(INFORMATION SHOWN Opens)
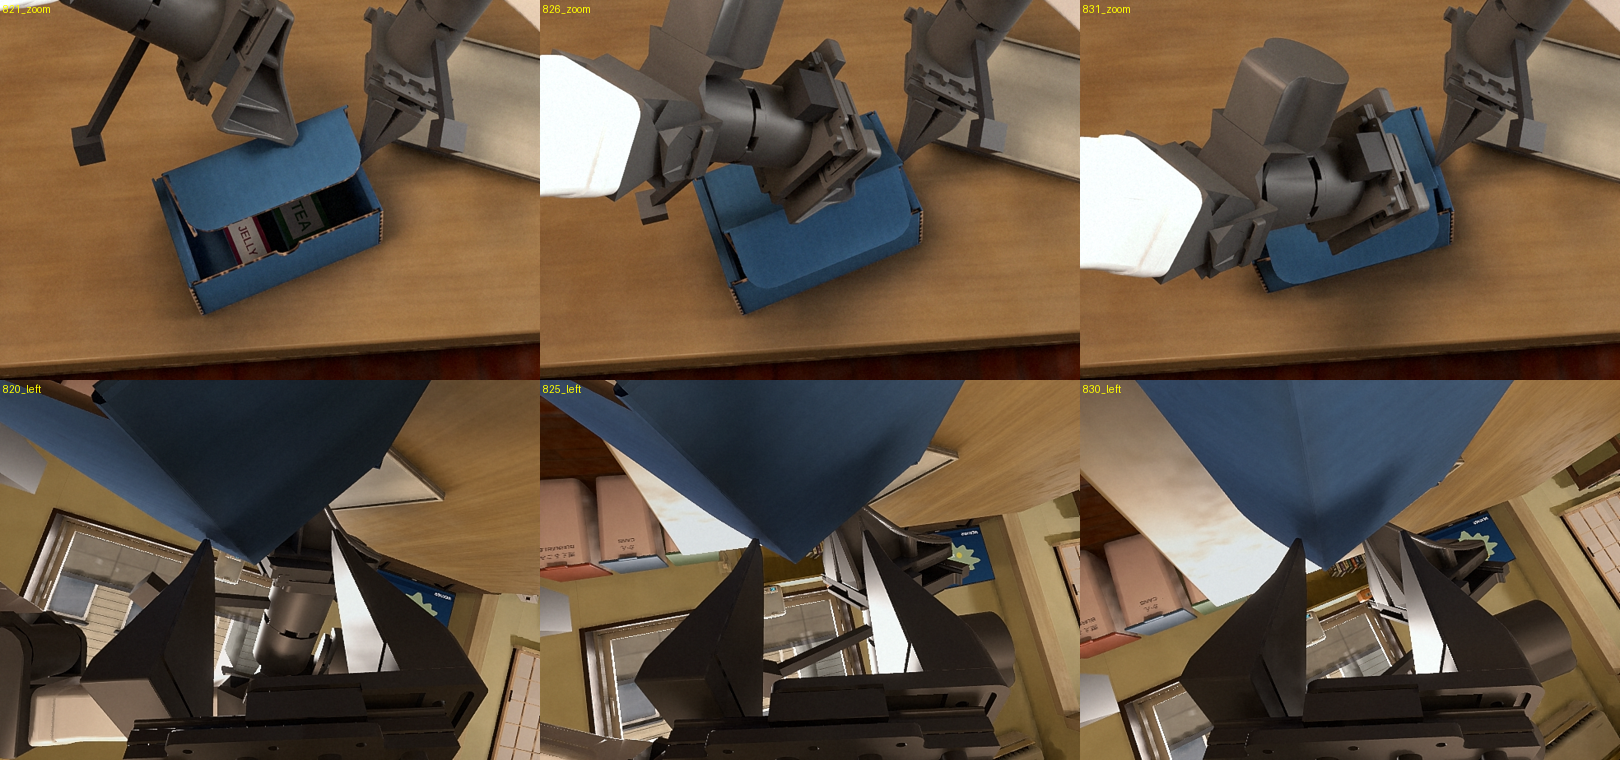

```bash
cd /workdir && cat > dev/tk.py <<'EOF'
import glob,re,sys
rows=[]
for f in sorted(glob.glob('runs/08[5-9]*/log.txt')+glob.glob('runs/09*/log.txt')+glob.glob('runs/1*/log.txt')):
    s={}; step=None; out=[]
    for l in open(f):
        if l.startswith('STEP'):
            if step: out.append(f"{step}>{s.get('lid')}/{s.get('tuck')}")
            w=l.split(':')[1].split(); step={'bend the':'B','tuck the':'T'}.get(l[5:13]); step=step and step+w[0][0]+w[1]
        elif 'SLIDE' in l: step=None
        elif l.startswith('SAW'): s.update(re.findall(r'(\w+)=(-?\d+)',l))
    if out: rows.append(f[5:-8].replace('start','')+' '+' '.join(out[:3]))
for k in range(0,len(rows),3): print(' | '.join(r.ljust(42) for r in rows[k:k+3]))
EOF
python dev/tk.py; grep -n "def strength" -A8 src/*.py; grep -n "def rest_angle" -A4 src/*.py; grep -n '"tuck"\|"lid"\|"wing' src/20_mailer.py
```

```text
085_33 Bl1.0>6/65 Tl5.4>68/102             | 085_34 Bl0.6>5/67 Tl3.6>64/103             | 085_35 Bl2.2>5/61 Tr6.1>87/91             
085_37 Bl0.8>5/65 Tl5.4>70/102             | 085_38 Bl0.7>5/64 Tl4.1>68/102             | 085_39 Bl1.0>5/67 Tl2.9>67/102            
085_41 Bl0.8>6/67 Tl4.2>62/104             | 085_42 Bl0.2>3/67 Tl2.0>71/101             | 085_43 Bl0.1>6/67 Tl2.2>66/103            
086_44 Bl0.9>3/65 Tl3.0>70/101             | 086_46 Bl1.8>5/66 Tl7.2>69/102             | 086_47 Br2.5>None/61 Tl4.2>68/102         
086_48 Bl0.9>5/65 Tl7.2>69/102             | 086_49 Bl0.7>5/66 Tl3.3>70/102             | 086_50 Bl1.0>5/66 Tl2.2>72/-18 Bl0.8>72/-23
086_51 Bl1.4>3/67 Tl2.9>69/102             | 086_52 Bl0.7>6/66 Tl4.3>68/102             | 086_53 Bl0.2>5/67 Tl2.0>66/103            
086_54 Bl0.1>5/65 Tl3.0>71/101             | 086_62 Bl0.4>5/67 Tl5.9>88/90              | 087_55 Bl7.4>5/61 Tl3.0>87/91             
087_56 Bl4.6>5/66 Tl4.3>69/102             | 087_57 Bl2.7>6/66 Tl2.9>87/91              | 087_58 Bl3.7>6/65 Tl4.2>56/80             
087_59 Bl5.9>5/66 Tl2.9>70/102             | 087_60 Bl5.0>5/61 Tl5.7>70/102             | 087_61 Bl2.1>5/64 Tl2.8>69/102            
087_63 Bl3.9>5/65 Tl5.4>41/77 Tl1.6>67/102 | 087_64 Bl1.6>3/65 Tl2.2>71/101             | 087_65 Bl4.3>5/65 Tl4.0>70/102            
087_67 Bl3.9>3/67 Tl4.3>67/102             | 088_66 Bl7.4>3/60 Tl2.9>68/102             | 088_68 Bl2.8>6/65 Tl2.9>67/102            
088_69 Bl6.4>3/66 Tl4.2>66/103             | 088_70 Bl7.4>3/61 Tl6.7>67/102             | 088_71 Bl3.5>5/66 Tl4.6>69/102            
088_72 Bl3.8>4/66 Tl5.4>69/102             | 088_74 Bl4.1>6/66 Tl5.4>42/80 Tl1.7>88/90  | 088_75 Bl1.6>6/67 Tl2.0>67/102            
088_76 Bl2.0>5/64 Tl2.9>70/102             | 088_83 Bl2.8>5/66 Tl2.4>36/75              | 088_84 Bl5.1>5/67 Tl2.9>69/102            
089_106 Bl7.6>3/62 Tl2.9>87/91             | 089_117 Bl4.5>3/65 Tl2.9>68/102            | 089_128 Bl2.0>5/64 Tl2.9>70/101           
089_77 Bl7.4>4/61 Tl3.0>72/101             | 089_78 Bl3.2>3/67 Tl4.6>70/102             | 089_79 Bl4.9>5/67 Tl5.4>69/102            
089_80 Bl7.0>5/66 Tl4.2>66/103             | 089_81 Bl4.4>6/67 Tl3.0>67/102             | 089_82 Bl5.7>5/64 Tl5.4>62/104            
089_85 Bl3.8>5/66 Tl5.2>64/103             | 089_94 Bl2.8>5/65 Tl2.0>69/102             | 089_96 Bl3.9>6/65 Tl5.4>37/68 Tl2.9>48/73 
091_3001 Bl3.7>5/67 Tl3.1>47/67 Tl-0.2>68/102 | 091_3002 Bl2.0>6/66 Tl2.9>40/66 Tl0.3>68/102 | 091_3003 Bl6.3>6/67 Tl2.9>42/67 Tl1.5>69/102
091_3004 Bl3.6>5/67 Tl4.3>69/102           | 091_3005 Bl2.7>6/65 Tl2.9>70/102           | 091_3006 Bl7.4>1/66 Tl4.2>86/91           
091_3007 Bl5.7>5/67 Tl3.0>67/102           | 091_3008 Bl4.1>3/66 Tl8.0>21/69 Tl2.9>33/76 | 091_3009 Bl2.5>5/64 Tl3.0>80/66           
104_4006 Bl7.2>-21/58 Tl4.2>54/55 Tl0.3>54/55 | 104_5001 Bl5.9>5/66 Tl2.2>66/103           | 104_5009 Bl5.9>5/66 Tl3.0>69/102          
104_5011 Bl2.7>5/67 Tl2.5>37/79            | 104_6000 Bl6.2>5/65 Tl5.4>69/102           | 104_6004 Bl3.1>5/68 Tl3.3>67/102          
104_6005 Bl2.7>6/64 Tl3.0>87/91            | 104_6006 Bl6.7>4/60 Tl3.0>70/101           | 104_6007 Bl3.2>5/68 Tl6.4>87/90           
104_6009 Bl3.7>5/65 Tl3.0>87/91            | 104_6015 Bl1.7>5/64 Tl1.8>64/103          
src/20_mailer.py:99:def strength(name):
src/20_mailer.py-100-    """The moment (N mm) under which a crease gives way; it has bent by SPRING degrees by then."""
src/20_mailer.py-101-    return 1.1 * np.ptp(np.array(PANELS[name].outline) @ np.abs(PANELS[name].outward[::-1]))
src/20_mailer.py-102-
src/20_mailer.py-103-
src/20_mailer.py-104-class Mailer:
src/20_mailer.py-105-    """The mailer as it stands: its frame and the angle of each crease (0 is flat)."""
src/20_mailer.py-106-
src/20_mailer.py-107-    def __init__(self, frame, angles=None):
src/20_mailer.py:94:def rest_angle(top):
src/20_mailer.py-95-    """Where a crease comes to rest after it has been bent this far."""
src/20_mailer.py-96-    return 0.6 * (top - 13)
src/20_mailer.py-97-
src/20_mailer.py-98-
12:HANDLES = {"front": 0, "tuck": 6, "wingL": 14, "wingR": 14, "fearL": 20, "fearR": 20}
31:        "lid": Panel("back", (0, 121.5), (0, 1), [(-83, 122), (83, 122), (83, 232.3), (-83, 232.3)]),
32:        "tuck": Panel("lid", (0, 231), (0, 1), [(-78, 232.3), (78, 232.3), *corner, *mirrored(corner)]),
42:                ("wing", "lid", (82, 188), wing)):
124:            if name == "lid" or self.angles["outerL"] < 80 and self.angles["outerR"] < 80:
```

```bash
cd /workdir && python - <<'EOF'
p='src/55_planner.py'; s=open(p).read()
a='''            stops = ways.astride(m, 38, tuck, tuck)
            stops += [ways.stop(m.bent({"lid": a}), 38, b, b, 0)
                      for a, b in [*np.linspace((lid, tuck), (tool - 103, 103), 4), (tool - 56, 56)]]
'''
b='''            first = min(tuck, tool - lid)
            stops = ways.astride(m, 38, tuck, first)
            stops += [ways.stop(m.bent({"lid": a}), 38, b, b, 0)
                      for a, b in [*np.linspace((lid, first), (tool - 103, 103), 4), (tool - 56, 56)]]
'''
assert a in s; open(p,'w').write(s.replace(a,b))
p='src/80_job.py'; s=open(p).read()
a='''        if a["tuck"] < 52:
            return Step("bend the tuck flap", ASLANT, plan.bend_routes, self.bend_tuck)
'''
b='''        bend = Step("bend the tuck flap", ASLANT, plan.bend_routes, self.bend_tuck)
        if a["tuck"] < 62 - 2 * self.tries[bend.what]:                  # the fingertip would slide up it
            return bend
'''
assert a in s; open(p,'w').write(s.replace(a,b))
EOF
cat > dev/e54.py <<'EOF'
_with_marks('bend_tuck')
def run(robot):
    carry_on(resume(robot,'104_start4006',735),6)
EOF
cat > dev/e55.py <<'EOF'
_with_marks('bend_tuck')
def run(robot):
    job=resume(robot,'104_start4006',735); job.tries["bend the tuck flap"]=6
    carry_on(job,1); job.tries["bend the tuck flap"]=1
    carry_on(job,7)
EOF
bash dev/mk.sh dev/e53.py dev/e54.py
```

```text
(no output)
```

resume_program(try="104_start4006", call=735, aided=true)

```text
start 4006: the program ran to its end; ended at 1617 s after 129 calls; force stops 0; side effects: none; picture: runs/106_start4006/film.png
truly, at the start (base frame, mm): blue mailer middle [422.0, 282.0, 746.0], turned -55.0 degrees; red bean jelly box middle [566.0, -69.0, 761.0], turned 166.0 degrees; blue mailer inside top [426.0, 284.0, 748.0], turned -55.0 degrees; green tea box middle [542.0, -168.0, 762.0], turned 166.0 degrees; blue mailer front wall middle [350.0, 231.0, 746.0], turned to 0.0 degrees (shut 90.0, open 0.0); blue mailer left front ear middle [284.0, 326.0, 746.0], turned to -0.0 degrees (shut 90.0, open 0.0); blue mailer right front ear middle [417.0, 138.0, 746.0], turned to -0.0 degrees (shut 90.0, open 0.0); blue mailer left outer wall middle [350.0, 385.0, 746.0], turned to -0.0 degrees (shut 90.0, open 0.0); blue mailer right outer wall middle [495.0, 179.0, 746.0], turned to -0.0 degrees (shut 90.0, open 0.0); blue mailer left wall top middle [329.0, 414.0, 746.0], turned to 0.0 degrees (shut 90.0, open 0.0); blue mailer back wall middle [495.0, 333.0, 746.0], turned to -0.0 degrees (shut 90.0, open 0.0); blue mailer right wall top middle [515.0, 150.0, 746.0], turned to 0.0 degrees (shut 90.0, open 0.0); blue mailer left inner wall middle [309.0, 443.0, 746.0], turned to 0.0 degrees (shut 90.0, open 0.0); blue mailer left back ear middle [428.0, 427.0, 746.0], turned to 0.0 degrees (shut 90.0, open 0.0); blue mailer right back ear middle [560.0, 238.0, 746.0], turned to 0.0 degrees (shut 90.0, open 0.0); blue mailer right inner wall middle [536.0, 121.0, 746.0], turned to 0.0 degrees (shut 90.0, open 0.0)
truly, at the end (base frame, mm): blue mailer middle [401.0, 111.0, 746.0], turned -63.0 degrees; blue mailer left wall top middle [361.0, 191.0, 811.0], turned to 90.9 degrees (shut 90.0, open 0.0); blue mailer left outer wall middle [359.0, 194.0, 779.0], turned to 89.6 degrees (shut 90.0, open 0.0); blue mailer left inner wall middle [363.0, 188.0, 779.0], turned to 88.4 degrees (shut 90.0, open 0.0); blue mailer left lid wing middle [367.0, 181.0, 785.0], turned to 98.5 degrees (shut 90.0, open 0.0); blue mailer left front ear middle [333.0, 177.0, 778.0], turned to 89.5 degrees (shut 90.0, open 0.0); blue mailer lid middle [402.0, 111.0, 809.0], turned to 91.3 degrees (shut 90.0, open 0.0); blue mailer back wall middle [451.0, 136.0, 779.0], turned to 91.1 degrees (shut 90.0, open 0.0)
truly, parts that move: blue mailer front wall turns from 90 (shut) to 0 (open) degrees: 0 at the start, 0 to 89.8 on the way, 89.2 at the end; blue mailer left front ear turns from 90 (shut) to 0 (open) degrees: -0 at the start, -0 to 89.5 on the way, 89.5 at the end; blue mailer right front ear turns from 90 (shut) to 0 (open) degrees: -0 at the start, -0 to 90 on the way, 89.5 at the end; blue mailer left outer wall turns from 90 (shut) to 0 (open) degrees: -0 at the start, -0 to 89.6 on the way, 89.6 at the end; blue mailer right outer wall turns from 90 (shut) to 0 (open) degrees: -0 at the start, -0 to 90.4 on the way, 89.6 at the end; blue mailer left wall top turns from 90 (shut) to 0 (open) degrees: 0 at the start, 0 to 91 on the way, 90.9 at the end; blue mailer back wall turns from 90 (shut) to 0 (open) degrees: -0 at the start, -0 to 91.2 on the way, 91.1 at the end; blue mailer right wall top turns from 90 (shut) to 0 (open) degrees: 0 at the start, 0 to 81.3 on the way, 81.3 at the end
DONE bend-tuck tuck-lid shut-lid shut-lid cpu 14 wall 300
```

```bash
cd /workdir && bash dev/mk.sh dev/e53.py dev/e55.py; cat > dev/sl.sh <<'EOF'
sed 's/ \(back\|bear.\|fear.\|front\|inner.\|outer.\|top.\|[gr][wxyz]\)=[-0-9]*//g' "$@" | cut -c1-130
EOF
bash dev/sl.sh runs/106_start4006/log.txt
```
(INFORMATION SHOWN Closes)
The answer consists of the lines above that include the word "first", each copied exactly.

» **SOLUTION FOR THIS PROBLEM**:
b='''            first = min(tuck, tool - lid)
            stops = ways.astride(m, 38, tuck, first)
                      for a, b in [*np.linspace((lid, first), (tool - 103, 103), 4), (tool - 56, 56)]]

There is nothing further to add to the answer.